Crystal streams and waterfalls are pouring down the hillsides to lose themselves in one of Connemara's many bays, and we have a glimpse of osmunda fern, golden green and beautiful. It was under a branch of this Osmunda regalis that the Irish princess lay hidden, they say, till she had evaded her pursuers. The blue turf smoke rises here and there,--now from a cabin with house-leek growing on the crumbling thatch, now from one whose roof is held on by ropes and stones,--and there is always a turf bog, stacks and stacks of the cut blocks, a woman in a gown of dark-red flannel resting for a moment, with the empty creel beside her, and a man cutting in the distance. After climbing the long hill beyond the 'station' we are rewarded by a glimpse of more fertile fields; the clumps of ragwort and purple loosestrife are reinforced with kingcups and lilies growing near the wayside, and the rare sight, first of a pot of geraniums in the window, and then of a garden all aglow with red fuchsias, torch plants, and huge dahlias, so cheers Veritas that he takes heart again. "This is something like home!" he exclaims breezily; whereupon Mr. Shamrock murmurs that if people find nothing to admire in a foreign country save what resembles their own, he wonders that they take the trouble to be travelling.
"It is a darlin' year for the pitaties," the drivers says; and there are plenty of them planted hereabouts, even in stony spots not worth a keenogue for anything else, for "pitaties doesn't require anny inTHRICKet farmin', you see, ma'am."
The clergyman remarks that only three things are required to make Ireland the most attractive country in the world: "Protestantism, cleanliness, and gardens"; and Mr. Shamrock, who is of course a Roman Catholic, answers this tactful speech in a way that surprises the speaker and keeps him silent for hours.

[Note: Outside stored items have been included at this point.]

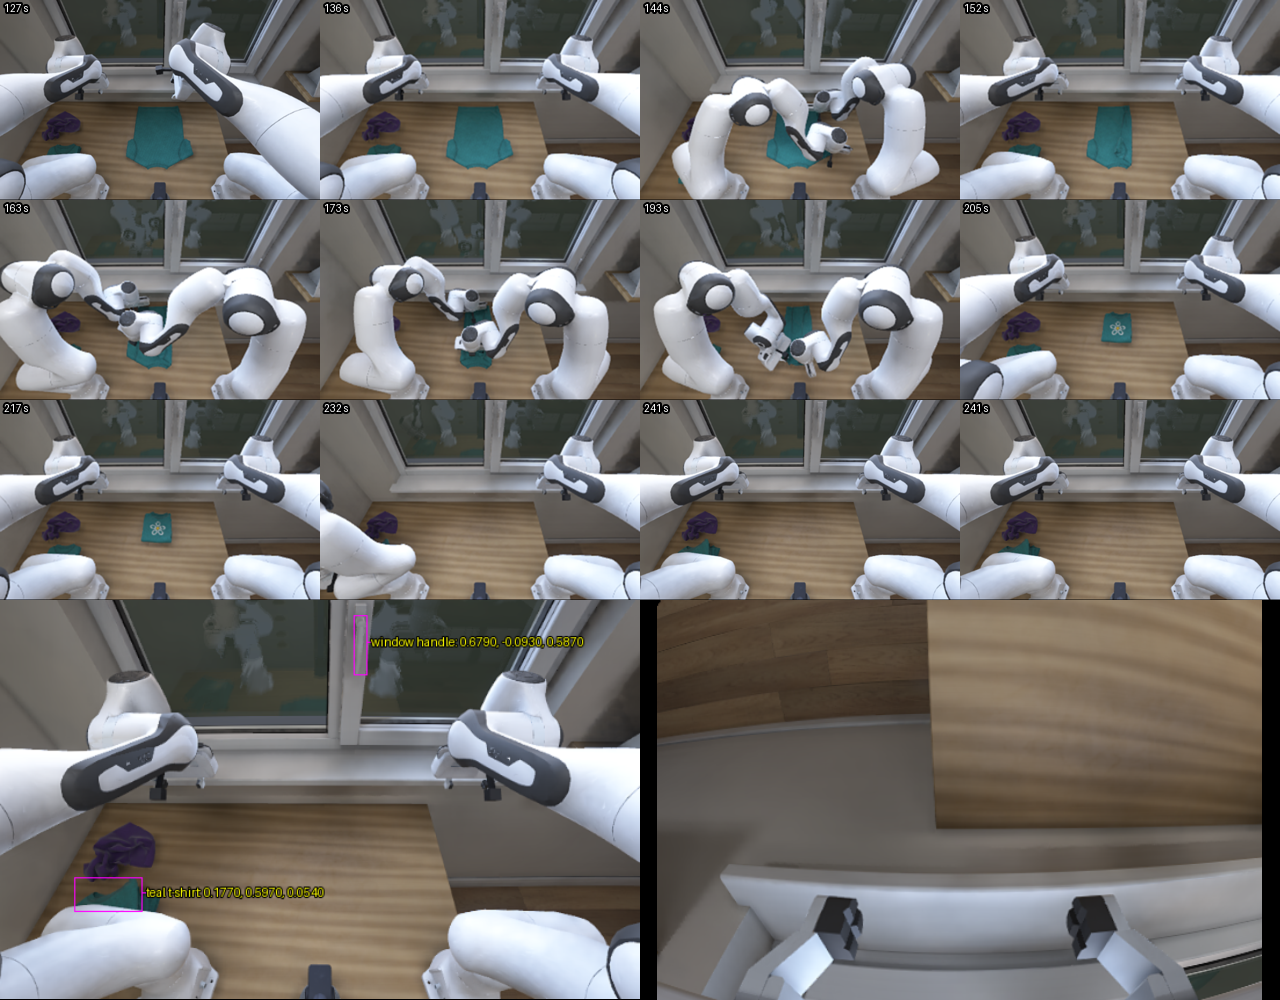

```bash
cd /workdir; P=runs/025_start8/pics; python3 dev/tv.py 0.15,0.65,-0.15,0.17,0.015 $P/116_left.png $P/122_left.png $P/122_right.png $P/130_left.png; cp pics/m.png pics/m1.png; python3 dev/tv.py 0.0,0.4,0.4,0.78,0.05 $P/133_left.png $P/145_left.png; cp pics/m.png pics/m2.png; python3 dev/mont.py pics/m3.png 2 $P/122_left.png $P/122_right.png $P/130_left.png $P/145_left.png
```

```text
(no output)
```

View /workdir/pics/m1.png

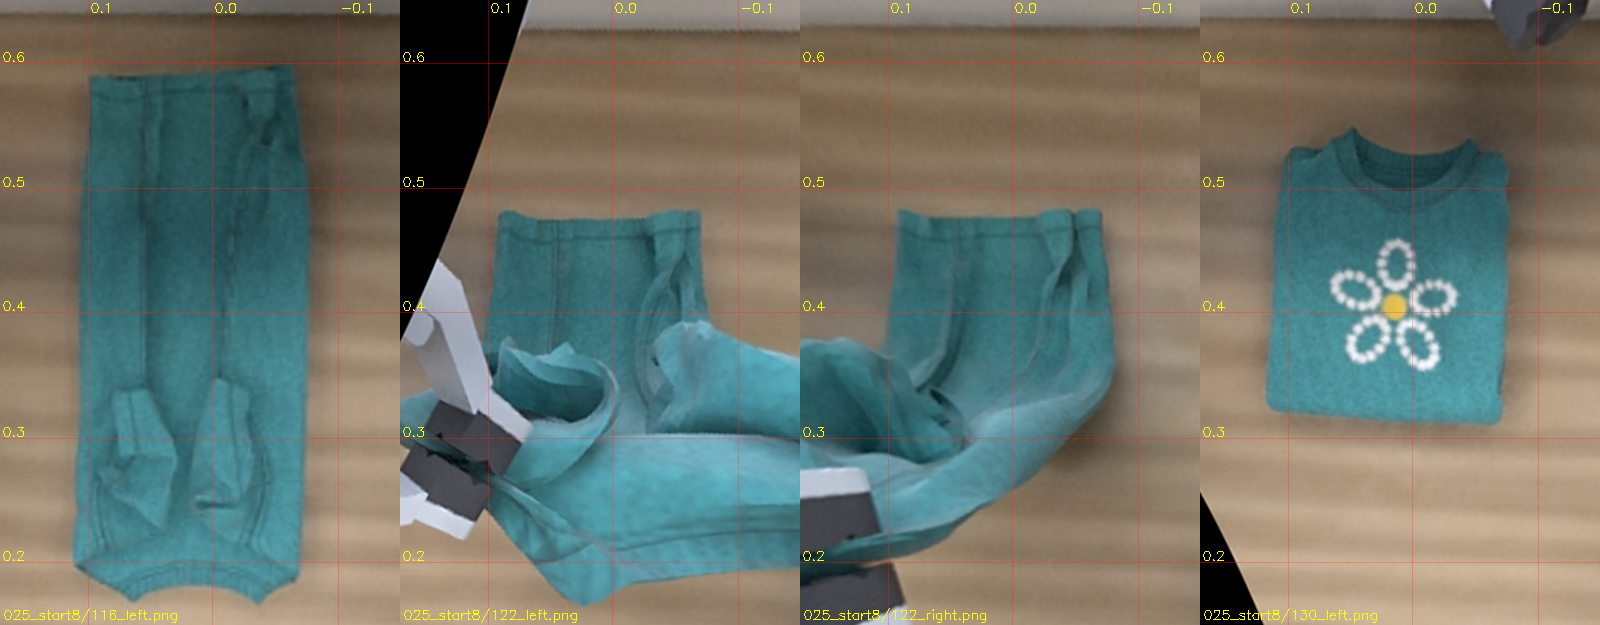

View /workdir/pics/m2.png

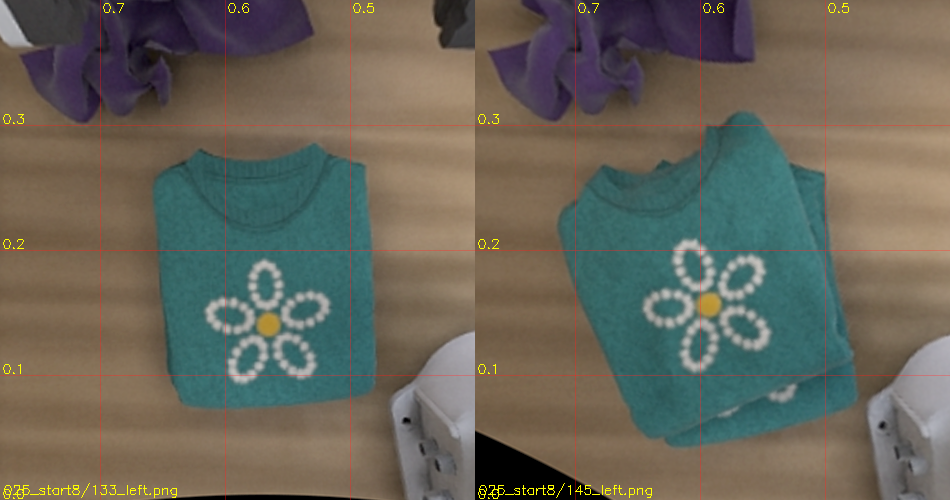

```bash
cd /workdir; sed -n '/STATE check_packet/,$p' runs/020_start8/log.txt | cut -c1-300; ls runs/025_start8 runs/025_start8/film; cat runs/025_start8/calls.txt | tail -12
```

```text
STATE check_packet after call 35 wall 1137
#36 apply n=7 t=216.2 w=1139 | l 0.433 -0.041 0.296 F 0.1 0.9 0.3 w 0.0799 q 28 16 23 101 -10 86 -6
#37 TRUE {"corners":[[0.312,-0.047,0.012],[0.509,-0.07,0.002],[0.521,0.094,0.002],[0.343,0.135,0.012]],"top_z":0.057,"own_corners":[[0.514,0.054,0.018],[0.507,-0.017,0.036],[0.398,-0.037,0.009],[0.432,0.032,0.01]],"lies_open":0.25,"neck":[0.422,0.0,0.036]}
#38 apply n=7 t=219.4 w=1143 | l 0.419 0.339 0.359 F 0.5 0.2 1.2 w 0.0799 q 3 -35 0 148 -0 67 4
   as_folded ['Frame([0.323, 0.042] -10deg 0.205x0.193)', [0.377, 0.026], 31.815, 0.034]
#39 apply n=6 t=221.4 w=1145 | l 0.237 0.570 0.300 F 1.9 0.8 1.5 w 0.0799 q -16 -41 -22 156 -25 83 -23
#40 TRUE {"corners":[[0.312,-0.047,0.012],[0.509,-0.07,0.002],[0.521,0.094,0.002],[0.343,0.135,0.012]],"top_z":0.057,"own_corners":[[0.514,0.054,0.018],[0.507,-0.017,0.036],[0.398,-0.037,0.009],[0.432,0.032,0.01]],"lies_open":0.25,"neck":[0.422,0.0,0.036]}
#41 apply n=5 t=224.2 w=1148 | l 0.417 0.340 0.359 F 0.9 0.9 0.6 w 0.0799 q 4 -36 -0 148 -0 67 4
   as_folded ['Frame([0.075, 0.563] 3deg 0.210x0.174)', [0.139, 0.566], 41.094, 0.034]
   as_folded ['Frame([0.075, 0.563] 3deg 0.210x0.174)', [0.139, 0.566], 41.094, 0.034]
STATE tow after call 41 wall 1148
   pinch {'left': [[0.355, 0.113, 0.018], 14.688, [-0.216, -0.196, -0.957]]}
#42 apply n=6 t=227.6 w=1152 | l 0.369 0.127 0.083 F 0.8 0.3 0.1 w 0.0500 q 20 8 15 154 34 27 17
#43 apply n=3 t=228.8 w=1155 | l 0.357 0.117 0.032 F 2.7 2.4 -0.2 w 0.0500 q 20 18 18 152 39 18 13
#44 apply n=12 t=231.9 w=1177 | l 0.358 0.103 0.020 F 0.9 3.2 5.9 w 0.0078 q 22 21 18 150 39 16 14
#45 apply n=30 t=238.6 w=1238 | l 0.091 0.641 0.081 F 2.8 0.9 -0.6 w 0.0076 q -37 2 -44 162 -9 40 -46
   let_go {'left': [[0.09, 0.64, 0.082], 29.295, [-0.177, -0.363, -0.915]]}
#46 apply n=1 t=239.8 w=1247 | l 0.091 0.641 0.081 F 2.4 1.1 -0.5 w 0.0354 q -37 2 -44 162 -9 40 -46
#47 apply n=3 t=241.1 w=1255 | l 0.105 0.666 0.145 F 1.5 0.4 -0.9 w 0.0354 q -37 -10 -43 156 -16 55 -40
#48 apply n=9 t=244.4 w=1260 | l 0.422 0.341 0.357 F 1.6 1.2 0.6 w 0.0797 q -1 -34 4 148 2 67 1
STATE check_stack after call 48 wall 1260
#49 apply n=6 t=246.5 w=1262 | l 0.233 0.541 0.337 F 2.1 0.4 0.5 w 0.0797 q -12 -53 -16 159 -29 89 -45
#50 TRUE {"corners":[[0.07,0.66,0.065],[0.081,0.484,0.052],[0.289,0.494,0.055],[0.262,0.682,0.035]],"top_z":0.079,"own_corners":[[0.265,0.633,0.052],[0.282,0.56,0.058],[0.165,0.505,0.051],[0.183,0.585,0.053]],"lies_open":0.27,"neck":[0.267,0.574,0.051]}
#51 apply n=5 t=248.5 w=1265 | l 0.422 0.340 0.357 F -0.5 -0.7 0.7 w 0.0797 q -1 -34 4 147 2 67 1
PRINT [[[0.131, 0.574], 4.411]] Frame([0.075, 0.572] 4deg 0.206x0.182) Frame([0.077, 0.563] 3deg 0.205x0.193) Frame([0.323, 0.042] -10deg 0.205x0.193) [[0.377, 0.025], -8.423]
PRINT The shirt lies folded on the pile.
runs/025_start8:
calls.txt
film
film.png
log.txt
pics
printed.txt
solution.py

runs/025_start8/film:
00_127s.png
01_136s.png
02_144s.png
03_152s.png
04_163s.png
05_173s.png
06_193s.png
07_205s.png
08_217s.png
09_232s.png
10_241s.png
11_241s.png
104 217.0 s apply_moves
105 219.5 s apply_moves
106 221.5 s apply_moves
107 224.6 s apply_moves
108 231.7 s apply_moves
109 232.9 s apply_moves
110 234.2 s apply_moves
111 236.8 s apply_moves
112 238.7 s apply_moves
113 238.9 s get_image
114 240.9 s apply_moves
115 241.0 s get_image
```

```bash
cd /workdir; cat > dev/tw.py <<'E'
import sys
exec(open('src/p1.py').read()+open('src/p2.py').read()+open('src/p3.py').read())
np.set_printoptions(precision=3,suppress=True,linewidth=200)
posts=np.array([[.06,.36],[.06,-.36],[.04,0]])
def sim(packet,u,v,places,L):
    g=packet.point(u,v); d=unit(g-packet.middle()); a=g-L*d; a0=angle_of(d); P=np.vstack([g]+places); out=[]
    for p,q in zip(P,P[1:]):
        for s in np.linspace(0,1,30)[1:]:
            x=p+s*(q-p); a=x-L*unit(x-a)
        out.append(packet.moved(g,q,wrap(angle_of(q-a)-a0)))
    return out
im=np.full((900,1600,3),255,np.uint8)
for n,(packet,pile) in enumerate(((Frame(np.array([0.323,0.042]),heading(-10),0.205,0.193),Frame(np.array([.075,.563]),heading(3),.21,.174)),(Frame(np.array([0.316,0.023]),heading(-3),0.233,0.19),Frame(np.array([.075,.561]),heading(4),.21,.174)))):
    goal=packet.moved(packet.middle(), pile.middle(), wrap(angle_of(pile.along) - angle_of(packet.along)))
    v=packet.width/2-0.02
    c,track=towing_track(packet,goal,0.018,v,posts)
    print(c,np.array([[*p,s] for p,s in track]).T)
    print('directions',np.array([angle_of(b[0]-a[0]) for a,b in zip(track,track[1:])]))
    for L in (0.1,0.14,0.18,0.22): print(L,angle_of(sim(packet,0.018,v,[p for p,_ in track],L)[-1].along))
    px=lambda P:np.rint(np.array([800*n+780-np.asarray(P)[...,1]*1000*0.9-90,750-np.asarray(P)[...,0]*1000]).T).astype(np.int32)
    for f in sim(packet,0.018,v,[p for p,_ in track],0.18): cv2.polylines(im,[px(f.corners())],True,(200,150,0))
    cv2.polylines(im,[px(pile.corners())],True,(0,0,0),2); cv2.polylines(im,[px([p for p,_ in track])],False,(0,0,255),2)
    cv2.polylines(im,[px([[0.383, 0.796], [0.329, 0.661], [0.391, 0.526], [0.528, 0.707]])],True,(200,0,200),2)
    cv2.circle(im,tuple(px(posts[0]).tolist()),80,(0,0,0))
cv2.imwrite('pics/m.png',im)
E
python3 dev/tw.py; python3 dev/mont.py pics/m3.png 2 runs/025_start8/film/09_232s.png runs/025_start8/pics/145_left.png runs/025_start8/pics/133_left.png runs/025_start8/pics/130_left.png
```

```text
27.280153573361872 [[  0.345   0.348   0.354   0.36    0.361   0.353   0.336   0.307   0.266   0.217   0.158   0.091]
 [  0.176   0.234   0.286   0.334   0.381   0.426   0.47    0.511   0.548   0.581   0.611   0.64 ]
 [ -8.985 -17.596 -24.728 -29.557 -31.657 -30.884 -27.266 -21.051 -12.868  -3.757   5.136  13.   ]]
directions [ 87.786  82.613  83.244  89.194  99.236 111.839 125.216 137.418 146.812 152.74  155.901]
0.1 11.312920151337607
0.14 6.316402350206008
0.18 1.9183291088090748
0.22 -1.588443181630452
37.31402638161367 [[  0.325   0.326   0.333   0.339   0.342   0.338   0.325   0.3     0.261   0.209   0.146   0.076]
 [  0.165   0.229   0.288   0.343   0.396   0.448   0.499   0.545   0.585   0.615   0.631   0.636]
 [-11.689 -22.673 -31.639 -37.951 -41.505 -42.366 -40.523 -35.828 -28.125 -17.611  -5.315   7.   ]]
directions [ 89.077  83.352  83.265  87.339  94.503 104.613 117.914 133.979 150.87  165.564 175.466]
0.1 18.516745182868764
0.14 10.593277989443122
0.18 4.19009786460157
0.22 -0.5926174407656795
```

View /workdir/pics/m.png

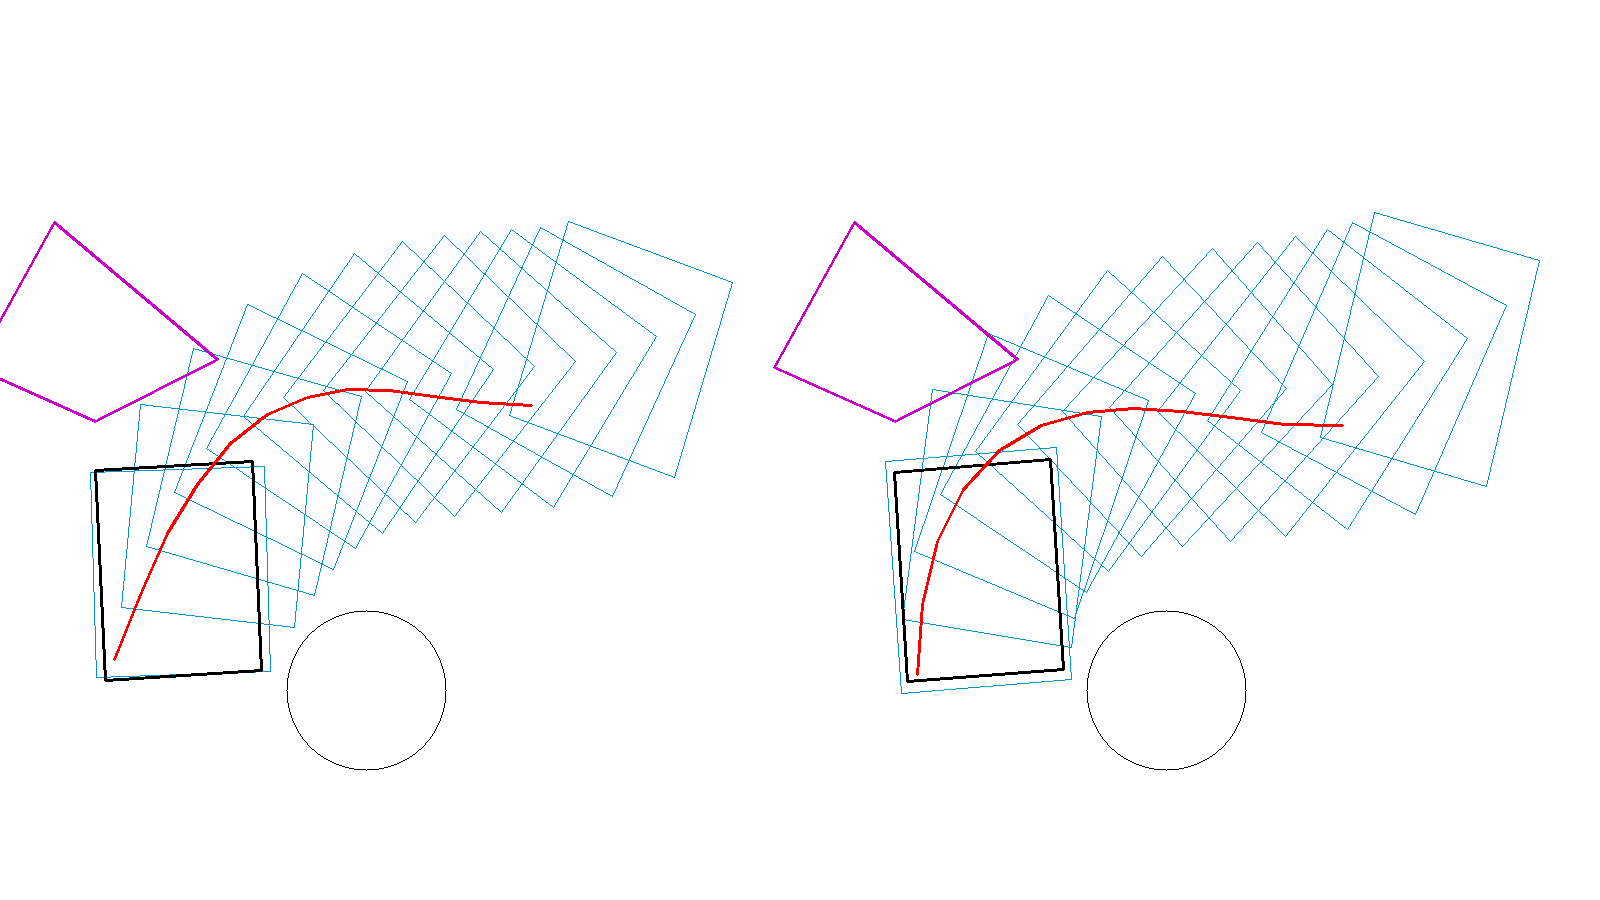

The Birmingham cutler, who has a copy of Ismay's Children in his pocket, triumphantly reads aloud, at this moment, a remark put into the mouth of an Irish character: "The low Irish are quite destitute of all notion of beauty,--have not the remotest particle of artistic sentiment or taste; their cabins are exactly as they were six hundred years ago, for they never want to improve themselves."
Then Mr. Shamrock asserts that any show of prosperity on a tenant's part would only mean an advance of rent on the landlord's; and Mr. Rose retorts that while that might have been true in former times, it is utterly false to-day.